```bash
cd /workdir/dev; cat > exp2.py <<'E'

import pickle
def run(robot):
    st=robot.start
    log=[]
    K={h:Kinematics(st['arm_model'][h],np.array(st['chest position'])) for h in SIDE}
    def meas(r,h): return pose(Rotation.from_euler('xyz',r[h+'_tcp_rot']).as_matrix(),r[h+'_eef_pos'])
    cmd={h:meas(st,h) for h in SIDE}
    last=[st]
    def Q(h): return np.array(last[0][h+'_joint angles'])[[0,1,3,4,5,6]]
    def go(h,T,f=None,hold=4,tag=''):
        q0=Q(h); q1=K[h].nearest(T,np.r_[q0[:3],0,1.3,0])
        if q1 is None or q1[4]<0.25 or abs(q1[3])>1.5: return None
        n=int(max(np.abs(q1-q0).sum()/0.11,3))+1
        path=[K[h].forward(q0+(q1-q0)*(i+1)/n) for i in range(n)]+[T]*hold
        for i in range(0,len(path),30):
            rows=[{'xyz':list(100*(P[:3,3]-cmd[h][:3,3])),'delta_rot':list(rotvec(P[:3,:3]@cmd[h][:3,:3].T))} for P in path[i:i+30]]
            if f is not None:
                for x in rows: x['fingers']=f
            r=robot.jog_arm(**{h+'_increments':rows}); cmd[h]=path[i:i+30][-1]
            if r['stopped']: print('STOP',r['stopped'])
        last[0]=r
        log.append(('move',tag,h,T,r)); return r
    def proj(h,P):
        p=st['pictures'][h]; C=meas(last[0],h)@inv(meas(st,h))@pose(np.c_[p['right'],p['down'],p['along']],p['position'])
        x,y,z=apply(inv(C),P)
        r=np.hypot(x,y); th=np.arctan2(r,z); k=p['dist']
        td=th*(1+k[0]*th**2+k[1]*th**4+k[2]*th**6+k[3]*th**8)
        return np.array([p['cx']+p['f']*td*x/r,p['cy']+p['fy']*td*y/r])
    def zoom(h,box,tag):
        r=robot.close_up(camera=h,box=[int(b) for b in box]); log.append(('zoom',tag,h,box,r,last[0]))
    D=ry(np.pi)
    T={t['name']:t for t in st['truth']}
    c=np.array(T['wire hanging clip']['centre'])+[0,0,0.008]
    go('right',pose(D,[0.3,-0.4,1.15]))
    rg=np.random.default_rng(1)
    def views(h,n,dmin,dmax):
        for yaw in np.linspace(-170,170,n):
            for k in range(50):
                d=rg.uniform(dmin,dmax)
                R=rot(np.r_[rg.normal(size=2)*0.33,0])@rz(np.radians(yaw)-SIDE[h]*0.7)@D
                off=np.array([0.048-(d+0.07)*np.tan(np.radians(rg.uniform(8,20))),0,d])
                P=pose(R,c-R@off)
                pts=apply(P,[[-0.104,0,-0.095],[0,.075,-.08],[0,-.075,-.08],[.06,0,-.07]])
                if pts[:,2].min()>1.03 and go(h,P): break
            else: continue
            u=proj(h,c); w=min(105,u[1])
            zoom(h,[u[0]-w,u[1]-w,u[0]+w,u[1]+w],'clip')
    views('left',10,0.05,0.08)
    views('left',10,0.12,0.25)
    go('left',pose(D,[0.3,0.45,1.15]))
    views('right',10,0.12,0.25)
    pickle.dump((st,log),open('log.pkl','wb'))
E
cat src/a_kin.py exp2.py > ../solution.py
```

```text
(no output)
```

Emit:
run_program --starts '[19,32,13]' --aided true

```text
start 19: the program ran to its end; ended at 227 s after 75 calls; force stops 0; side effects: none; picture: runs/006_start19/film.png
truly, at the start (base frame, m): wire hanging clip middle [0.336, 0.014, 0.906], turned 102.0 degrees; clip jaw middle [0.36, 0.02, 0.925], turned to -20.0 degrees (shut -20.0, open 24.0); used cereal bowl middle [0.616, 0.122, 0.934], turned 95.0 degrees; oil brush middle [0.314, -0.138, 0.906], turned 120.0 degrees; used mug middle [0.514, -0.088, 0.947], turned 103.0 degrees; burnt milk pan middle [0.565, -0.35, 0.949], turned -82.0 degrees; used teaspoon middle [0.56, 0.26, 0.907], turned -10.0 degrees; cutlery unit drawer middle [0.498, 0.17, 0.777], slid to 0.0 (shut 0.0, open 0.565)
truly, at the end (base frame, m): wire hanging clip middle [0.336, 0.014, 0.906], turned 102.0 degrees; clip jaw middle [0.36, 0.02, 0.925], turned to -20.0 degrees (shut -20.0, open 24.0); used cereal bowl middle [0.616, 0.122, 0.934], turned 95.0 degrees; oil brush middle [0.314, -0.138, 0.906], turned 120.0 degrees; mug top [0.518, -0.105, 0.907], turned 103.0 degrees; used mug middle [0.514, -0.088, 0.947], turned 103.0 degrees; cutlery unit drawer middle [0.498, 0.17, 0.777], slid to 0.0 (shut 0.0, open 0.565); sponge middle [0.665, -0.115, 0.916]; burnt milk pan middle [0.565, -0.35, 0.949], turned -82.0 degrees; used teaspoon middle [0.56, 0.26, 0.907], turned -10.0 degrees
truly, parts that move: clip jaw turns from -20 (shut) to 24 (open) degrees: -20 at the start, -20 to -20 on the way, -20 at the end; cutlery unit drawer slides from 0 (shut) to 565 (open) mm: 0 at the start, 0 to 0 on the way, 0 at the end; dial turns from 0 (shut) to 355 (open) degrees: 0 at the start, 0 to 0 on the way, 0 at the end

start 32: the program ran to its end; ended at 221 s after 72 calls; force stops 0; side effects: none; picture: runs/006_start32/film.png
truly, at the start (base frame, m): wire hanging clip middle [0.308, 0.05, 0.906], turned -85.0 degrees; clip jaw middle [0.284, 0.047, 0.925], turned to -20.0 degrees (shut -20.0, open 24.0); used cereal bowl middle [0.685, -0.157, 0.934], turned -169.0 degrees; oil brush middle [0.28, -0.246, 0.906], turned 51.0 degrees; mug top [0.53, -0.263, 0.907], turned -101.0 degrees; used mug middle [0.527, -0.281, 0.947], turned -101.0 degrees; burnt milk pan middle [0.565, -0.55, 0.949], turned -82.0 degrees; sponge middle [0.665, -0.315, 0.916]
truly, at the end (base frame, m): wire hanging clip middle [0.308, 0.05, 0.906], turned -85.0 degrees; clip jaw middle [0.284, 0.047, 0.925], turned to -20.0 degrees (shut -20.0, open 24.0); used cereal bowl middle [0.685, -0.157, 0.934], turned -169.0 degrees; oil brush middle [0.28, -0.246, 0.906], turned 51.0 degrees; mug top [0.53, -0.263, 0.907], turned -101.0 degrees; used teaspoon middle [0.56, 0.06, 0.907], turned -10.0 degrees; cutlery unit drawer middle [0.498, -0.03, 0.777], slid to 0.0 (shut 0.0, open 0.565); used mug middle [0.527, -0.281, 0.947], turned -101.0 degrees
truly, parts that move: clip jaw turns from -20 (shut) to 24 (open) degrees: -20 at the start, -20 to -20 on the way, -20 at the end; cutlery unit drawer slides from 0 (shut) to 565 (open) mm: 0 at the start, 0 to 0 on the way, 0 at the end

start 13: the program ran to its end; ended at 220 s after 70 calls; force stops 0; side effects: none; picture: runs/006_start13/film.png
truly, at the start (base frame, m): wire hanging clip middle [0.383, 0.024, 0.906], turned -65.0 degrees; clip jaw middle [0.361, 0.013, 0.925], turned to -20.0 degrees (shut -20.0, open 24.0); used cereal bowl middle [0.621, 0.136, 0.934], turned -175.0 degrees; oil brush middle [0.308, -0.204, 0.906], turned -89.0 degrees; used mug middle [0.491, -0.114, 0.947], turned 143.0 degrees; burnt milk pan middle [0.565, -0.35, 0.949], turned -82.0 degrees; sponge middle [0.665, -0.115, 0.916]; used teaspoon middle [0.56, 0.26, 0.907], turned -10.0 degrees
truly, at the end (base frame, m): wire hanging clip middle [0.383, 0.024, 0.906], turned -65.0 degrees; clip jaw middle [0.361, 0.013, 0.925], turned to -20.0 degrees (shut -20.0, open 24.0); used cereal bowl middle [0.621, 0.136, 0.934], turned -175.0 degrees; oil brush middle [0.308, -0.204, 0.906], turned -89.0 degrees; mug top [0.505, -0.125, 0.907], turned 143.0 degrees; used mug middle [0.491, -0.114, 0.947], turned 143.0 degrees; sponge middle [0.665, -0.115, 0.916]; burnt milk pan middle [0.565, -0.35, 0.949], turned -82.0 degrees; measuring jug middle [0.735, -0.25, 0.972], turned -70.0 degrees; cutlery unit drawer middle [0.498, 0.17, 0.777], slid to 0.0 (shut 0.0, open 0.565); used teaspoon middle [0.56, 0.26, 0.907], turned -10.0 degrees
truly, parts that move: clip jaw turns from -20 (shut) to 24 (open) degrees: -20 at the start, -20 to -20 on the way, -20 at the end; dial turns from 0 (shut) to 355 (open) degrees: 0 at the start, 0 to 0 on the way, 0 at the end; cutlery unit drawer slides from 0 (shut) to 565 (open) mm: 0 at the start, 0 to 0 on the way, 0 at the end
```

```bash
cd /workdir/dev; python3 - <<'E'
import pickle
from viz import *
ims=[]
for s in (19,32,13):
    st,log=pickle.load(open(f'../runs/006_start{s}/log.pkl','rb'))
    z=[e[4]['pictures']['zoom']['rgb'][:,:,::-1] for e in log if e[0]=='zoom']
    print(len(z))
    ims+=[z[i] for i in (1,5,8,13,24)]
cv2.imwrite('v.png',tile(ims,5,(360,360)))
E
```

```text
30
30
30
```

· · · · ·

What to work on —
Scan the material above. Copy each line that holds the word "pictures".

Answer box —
        p=st['pictures'][h]; C=meas(last[0],h)@inv(meas(st,h))@pose(np.c_[p['right'],p['down'],p['along']],p['position'])
    z=[e[4]['pictures']['zoom']['rgb'][:,:,::-1] for e in log if e[0]=='zoom']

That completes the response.